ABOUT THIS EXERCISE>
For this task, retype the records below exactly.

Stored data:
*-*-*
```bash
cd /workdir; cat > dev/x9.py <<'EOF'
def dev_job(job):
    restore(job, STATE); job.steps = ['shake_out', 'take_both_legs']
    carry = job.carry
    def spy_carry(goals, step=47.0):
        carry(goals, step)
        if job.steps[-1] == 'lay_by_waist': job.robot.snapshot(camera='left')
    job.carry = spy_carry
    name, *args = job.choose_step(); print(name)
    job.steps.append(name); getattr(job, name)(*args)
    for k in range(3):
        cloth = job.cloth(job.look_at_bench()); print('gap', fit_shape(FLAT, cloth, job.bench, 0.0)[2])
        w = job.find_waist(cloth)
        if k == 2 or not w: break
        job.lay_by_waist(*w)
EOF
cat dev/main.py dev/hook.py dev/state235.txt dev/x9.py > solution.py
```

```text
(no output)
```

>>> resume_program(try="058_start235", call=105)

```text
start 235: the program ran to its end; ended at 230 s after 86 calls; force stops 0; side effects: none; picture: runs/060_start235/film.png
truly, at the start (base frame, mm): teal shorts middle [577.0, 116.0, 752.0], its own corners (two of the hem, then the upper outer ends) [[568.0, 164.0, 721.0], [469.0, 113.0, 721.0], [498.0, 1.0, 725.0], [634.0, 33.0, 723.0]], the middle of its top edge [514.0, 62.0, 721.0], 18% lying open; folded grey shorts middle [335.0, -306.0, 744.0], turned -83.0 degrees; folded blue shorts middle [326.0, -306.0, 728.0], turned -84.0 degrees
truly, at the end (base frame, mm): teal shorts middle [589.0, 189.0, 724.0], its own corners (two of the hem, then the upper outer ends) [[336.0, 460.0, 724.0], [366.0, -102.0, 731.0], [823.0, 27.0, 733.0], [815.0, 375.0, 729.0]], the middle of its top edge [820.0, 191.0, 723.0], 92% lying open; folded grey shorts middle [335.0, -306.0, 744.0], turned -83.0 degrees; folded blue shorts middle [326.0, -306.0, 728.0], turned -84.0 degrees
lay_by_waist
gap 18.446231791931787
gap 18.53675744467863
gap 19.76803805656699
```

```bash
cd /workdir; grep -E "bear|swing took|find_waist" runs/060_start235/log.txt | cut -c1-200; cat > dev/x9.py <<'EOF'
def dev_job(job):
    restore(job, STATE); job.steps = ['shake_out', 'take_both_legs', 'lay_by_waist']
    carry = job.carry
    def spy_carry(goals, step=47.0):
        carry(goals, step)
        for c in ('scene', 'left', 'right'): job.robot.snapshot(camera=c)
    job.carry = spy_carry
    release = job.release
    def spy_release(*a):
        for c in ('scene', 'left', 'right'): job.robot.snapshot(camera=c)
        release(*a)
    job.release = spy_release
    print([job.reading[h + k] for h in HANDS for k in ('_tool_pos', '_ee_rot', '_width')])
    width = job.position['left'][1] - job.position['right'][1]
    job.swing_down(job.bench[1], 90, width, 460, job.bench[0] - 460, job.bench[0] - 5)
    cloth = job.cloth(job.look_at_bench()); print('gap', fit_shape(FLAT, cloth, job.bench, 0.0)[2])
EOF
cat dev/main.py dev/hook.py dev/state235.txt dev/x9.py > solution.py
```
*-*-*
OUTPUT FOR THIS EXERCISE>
```bash
cd /workdir; cat > dev/x9.py <<'EOF'
def dev_job(job):
    restore(job, STATE); job.steps = ['shake_out', 'take_both_legs']
    carry = job.carry
    def spy_carry(goals, step=47.0):
        carry(goals, step)
        if job.steps[-1] == 'lay_by_waist': job.robot.snapshot(camera='left')
    job.carry = spy_carry
    name, *args = job.choose_step(); print(name)
    job.steps.append(name); getattr(job, name)(*args)
    for k in range(3):
        cloth = job.cloth(job.look_at_bench()); print('gap', fit_shape(FLAT, cloth, job.bench, 0.0)[2])
        w = job.find_waist(cloth)
        if k == 2 or not w: break
        job.lay_by_waist(*w)
EOF
cat dev/main.py dev/hook.py dev/state235.txt dev/x9.py > solution.py
```

```text
(no output)
```

>>> resume_program(try="058_start235", call=105)

```text
start 235: the program ran to its end; ended at 230 s after 86 calls; force stops 0; side effects: none; picture: runs/060_start235/film.png
truly, at the start (base frame, mm): teal shorts middle [577.0, 116.0, 752.0], its own corners (two of the hem, then the upper outer ends) [[568.0, 164.0, 721.0], [469.0, 113.0, 721.0], [498.0, 1.0, 725.0], [634.0, 33.0, 723.0]], the middle of its top edge [514.0, 62.0, 721.0], 18% lying open; folded grey shorts middle [335.0, -306.0, 744.0], turned -83.0 degrees; folded blue shorts middle [326.0, -306.0, 728.0], turned -84.0 degrees
truly, at the end (base frame, mm): teal shorts middle [589.0, 189.0, 724.0], its own corners (two of the hem, then the upper outer ends) [[336.0, 460.0, 724.0], [366.0, -102.0, 731.0], [823.0, 27.0, 733.0], [815.0, 375.0, 729.0]], the middle of its top edge [820.0, 191.0, 723.0], 92% lying open; folded grey shorts middle [335.0, -306.0, 744.0], turned -83.0 degrees; folded blue shorts middle [326.0, -306.0, 728.0], turned -84.0 degrees
lay_by_waist
gap 18.446231791931787
gap 18.53675744467863
gap 19.76803805656699
```

```bash
cd /workdir; grep -E "bear|swing took|find_waist" runs/060_start235/log.txt | cut -c1-200; cat > dev/x9.py <<'EOF'
def dev_job(job):
    restore(job, STATE); job.steps = ['shake_out', 'take_both_legs', 'lay_by_waist']
    carry = job.carry
    def spy_carry(goals, step=47.0):
        carry(goals, step)
        for c in ('scene', 'left', 'right'): job.robot.snapshot(camera=c)
    job.carry = spy_carry
    release = job.release
    def spy_release(*a):
        for c in ('scene', 'left', 'right'): job.robot.snapshot(camera=c)
        release(*a)
    job.release = spy_release
    print([job.reading[h + k] for h in HANDS for k in ('_tool_pos', '_ee_rot', '_width')])
    width = job.position['left'][1] - job.position['right'][1]
    job.swing_down(job.bench[1], 90, width, 460, job.bench[0] - 460, job.bench[0] - 5)
    cloth = job.cloth(job.look_at_bench()); print('gap', fit_shape(FLAT, cloth, job.bench, 0.0)[2])
EOF
cat dev/main.py dev/hook.py dev/state235.txt dev/x9.py > solution.py
```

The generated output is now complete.